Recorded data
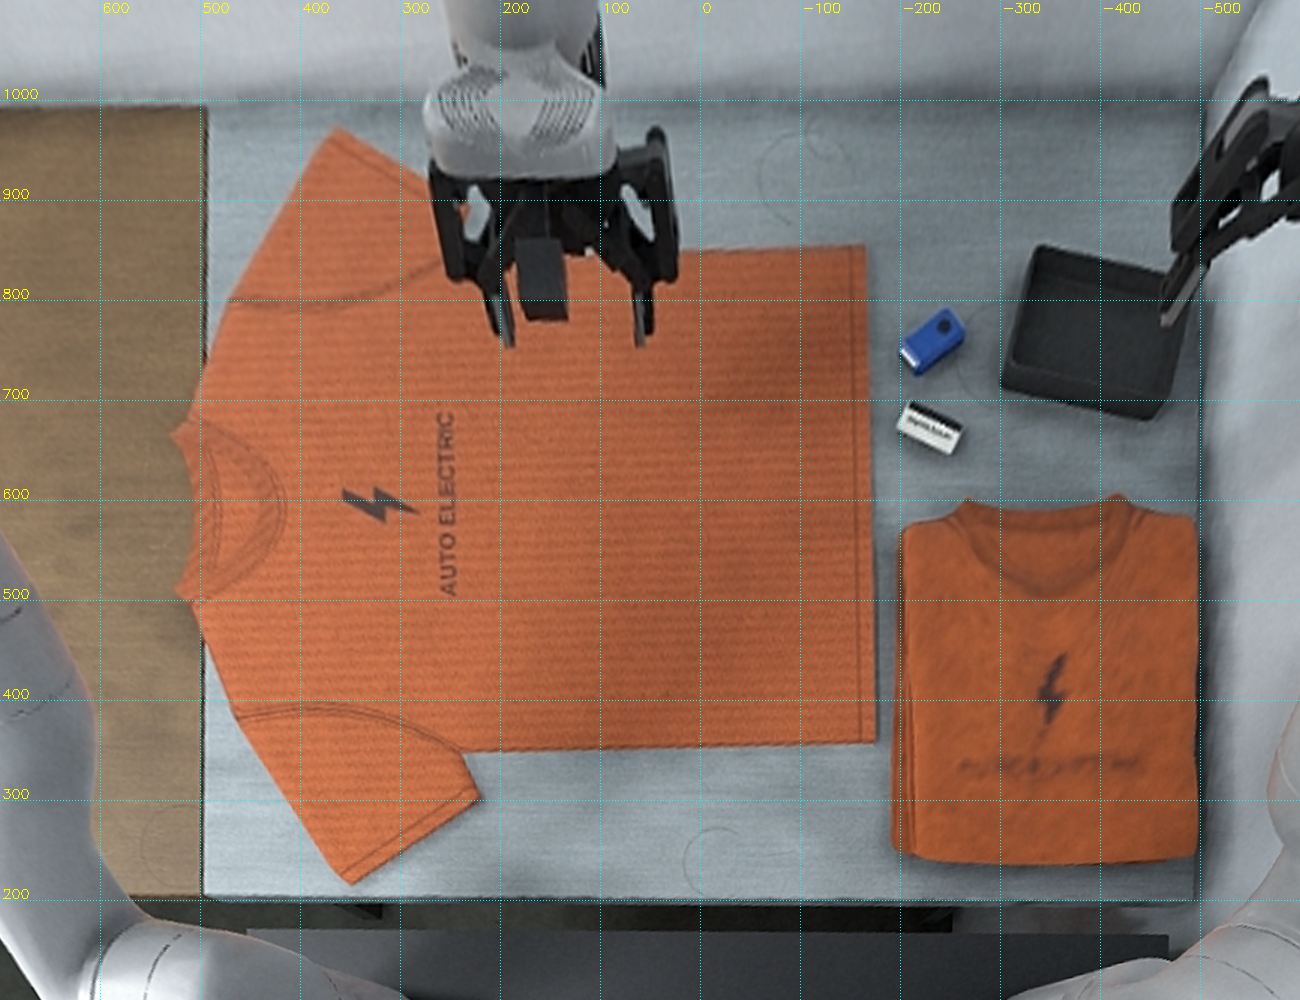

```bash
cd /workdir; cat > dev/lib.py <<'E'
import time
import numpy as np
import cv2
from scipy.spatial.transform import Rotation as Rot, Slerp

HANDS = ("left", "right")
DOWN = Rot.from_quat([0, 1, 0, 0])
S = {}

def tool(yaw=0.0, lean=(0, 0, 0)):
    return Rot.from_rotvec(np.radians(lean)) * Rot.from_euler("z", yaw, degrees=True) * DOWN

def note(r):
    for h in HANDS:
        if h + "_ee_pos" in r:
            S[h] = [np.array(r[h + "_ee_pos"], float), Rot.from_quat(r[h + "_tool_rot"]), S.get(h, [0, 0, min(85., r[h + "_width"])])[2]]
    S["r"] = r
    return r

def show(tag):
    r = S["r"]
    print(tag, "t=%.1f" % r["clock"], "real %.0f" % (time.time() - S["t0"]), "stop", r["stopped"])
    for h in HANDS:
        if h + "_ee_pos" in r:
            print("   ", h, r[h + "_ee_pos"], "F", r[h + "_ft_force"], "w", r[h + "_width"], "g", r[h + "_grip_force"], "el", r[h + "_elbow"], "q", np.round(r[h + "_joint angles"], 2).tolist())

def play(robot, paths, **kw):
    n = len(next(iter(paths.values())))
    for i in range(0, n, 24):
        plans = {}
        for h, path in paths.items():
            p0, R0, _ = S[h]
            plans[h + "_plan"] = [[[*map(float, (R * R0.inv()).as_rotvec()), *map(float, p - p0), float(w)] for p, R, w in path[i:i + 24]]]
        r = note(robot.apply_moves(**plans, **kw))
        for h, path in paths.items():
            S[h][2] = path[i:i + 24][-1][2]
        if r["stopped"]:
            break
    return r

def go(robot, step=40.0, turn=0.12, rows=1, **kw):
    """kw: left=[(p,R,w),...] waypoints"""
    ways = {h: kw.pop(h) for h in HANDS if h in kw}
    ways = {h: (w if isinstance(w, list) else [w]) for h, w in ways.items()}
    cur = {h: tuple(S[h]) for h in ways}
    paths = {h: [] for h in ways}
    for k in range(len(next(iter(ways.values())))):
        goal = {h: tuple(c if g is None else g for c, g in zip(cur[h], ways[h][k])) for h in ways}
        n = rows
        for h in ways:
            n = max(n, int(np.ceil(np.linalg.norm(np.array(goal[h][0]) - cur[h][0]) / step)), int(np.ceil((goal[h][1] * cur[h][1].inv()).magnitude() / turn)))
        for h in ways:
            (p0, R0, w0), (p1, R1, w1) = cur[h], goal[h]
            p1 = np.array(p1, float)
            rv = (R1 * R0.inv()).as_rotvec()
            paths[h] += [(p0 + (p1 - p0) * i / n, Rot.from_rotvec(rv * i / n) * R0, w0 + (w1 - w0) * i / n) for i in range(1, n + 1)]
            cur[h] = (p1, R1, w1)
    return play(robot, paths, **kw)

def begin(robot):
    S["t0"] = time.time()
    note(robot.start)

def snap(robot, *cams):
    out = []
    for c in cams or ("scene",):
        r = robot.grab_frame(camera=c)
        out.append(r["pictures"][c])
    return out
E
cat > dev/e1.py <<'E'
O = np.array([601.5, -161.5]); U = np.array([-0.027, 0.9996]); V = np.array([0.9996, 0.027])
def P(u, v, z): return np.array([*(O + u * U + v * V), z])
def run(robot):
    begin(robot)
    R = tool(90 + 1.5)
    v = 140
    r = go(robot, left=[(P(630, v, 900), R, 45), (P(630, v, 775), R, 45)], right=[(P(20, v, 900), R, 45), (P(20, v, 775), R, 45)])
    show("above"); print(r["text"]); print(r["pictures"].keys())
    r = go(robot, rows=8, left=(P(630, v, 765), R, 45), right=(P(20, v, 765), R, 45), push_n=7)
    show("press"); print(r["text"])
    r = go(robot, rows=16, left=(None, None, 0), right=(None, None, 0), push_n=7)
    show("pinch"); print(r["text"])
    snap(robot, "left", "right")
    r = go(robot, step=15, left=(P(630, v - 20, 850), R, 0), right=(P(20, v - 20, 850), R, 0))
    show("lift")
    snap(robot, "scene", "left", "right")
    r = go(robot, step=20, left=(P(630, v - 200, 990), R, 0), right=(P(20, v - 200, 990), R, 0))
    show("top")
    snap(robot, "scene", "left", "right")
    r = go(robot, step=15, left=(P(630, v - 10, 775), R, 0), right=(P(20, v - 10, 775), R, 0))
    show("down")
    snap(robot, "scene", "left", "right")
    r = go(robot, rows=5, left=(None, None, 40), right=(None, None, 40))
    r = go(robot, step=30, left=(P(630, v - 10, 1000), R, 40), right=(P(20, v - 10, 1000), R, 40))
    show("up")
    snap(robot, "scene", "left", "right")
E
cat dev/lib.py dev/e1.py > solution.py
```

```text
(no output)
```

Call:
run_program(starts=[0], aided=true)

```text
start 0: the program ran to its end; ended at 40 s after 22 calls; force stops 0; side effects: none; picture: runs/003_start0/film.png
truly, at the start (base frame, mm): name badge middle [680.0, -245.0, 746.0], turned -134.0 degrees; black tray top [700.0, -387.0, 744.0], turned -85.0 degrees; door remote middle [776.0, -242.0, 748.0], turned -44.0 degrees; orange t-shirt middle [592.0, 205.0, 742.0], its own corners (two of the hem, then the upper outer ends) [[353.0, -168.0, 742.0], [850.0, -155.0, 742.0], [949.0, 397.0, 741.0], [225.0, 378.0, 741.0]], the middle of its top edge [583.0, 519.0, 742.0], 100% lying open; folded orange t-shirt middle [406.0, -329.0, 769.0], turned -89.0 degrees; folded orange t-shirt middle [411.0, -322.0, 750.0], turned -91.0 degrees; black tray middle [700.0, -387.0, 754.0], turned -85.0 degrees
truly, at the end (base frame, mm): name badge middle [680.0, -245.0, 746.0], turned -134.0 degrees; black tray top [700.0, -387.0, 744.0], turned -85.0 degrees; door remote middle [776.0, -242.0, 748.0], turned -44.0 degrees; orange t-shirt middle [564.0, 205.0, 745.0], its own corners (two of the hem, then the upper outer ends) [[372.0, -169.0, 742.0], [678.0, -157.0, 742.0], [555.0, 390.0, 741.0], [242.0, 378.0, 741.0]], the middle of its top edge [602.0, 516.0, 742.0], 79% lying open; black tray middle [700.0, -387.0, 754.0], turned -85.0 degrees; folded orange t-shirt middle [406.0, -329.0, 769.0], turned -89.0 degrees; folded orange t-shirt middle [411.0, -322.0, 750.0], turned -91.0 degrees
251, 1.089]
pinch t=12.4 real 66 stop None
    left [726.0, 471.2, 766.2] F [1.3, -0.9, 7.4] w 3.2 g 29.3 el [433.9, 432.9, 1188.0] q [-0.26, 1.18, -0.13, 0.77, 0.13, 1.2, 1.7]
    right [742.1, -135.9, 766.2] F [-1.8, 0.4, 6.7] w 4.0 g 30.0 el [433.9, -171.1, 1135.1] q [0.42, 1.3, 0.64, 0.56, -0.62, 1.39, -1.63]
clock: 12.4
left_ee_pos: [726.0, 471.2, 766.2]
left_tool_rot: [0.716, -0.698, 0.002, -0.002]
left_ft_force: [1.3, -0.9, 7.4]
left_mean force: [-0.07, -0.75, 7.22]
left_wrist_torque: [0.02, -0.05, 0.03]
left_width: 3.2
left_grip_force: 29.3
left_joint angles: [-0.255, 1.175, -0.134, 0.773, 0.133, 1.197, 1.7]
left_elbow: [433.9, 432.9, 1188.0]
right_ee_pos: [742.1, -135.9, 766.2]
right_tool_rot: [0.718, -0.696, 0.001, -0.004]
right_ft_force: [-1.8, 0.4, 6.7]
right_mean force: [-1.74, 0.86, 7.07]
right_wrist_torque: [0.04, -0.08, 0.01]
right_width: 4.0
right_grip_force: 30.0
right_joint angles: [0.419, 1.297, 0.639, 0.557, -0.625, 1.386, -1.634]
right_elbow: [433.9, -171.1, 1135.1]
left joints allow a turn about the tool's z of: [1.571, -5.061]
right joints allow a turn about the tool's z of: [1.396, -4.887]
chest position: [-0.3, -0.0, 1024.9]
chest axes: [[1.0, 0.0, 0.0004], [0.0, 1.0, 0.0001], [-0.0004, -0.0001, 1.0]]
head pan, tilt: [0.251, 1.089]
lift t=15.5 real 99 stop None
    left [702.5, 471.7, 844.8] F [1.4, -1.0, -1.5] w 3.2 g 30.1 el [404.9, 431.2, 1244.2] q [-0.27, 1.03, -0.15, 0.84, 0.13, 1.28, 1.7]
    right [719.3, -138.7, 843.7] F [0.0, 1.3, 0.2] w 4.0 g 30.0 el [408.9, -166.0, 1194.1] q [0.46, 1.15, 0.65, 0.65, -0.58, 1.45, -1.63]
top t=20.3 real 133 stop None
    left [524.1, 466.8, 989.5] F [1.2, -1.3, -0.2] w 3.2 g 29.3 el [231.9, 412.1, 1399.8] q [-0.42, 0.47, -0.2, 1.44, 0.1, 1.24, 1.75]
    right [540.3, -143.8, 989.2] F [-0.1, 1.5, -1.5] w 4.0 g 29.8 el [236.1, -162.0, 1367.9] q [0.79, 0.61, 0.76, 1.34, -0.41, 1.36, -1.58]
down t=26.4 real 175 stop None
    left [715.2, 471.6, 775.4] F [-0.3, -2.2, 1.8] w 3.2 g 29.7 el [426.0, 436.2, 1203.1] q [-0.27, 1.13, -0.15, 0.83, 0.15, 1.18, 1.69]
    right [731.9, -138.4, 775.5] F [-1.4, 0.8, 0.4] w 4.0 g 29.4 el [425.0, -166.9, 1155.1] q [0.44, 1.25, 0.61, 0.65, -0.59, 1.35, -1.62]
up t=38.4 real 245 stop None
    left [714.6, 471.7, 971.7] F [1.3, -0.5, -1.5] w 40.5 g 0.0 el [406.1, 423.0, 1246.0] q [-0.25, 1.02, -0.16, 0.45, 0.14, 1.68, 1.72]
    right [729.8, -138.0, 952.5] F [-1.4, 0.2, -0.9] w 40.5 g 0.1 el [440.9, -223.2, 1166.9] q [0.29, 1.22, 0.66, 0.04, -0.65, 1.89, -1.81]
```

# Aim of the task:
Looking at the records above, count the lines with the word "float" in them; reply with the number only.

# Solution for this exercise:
3